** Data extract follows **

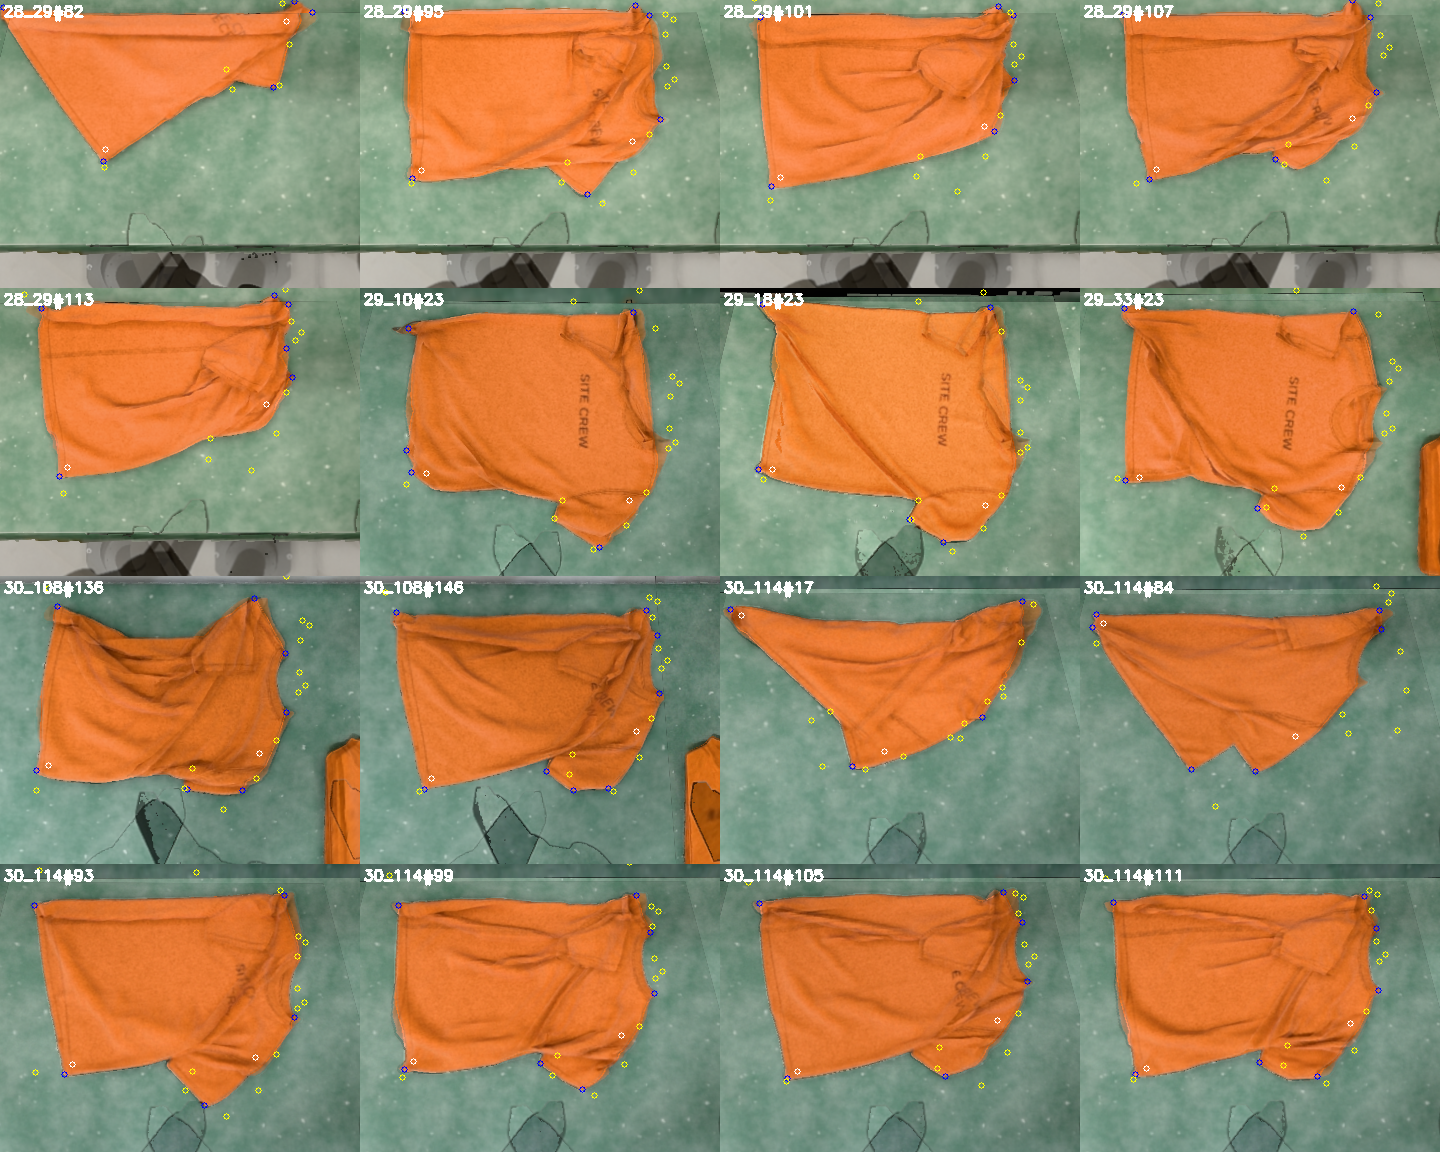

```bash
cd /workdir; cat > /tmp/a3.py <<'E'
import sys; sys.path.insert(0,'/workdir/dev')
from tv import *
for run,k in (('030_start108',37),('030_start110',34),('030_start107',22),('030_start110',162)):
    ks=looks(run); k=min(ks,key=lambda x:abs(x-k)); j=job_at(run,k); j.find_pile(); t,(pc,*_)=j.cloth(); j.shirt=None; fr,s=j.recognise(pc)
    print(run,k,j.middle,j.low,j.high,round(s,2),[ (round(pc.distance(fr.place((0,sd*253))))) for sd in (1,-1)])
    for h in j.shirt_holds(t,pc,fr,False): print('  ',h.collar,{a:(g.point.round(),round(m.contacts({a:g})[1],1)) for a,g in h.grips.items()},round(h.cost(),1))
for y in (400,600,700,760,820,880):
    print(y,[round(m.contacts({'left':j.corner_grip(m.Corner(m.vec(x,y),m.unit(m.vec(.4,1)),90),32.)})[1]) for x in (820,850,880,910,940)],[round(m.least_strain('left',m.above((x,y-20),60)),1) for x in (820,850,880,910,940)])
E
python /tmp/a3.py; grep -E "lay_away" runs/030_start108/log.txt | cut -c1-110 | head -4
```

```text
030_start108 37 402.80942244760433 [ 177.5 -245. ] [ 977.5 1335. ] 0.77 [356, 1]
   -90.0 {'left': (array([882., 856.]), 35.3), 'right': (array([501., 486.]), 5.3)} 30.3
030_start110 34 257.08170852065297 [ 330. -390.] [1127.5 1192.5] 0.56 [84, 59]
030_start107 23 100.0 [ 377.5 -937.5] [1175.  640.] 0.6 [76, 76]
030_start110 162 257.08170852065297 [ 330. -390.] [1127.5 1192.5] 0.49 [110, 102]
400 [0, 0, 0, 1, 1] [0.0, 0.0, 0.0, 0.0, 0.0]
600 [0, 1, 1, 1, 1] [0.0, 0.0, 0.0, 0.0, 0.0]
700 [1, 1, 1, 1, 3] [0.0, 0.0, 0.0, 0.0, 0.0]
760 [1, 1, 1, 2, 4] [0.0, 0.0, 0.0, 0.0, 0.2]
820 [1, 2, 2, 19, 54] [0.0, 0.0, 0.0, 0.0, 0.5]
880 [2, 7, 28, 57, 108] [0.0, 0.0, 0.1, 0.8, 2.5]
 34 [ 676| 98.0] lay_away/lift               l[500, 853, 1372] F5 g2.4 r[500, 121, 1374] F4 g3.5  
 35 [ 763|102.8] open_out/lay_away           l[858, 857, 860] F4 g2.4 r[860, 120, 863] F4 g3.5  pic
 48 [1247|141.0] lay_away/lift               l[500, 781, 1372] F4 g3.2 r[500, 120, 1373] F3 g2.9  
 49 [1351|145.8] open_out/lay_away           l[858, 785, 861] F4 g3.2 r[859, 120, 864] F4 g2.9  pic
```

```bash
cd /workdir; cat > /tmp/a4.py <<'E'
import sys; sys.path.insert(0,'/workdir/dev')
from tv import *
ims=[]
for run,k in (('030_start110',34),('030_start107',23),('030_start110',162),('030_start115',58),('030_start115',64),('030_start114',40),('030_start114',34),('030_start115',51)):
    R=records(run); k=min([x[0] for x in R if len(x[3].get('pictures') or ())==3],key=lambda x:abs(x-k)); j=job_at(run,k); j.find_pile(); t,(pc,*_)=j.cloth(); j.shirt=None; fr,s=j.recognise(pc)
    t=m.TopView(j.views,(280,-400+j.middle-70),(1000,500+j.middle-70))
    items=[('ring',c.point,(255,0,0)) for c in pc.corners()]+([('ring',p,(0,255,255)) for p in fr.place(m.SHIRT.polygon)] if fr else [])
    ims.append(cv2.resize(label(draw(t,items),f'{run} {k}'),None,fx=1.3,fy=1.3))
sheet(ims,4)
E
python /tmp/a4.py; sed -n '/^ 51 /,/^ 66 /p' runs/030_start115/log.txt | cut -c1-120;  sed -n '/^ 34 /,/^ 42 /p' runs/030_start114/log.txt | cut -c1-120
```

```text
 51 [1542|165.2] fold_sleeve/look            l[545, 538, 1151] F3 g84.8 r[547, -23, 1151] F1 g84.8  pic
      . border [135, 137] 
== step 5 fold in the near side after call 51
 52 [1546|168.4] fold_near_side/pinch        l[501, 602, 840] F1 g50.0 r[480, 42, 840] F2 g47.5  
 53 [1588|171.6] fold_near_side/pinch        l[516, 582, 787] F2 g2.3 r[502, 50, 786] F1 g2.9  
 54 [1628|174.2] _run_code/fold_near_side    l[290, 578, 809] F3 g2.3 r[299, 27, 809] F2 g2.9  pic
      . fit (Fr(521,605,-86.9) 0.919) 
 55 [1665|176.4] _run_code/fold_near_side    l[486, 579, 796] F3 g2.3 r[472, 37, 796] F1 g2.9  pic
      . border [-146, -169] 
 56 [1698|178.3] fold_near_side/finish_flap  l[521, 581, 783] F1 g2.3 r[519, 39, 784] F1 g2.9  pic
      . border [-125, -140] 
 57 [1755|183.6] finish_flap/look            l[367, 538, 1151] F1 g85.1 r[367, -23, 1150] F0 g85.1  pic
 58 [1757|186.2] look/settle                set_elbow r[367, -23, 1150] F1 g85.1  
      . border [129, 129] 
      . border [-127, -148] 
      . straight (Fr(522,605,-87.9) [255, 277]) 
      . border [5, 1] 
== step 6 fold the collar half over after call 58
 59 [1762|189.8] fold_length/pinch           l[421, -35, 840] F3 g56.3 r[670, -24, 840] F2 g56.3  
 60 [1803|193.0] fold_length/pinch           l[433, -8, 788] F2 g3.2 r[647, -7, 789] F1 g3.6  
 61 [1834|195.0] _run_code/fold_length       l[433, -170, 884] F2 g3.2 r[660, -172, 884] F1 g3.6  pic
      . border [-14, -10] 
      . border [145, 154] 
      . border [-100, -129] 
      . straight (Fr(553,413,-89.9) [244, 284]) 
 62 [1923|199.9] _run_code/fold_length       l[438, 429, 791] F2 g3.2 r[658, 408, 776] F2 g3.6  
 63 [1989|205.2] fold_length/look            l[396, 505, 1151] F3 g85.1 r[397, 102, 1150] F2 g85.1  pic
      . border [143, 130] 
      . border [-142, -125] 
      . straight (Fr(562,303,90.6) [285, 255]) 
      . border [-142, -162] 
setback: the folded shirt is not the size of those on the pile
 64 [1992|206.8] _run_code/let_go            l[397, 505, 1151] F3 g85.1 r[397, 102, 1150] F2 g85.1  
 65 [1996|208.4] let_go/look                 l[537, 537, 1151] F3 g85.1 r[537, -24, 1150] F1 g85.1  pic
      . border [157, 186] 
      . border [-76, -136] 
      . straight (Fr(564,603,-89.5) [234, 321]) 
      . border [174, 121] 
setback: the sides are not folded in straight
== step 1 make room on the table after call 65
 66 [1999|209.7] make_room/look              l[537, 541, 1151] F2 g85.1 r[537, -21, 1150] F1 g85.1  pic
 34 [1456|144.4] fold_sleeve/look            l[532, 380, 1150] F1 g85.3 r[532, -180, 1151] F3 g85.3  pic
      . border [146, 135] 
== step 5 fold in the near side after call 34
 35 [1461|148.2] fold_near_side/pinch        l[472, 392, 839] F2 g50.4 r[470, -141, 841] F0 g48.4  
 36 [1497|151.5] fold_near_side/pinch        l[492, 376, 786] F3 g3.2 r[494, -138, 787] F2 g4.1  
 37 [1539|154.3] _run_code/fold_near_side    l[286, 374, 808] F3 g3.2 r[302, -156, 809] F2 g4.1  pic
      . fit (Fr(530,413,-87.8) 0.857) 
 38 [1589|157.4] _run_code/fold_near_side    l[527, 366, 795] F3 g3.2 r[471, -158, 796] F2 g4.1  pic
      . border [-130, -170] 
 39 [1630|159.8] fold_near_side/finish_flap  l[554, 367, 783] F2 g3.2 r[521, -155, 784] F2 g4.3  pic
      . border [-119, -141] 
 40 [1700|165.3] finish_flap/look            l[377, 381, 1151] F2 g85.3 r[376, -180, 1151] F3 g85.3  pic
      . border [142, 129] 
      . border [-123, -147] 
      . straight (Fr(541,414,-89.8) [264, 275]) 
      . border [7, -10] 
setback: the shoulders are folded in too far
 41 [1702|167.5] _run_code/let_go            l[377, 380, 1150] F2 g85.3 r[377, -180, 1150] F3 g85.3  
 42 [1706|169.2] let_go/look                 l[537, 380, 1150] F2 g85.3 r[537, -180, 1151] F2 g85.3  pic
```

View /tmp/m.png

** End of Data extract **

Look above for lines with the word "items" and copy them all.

    for h in j.shirt_holds(t,pc,fr,False): print('  ',h.collar,{a:(g.point.round(),round(m.contacts({a:g})[1],1)) for a,g in h.grips.items()},round(h.cost(),1))
    items=[('ring',c.point,(255,0,0)) for c in pc.corners()]+([('ring',p,(0,255,255)) for p in fr.place(m.SHIRT.polygon)] if fr else [])
    ims.append(cv2.resize(label(draw(t,items),f'{run} {k}'),None,fx=1.3,fy=1.3))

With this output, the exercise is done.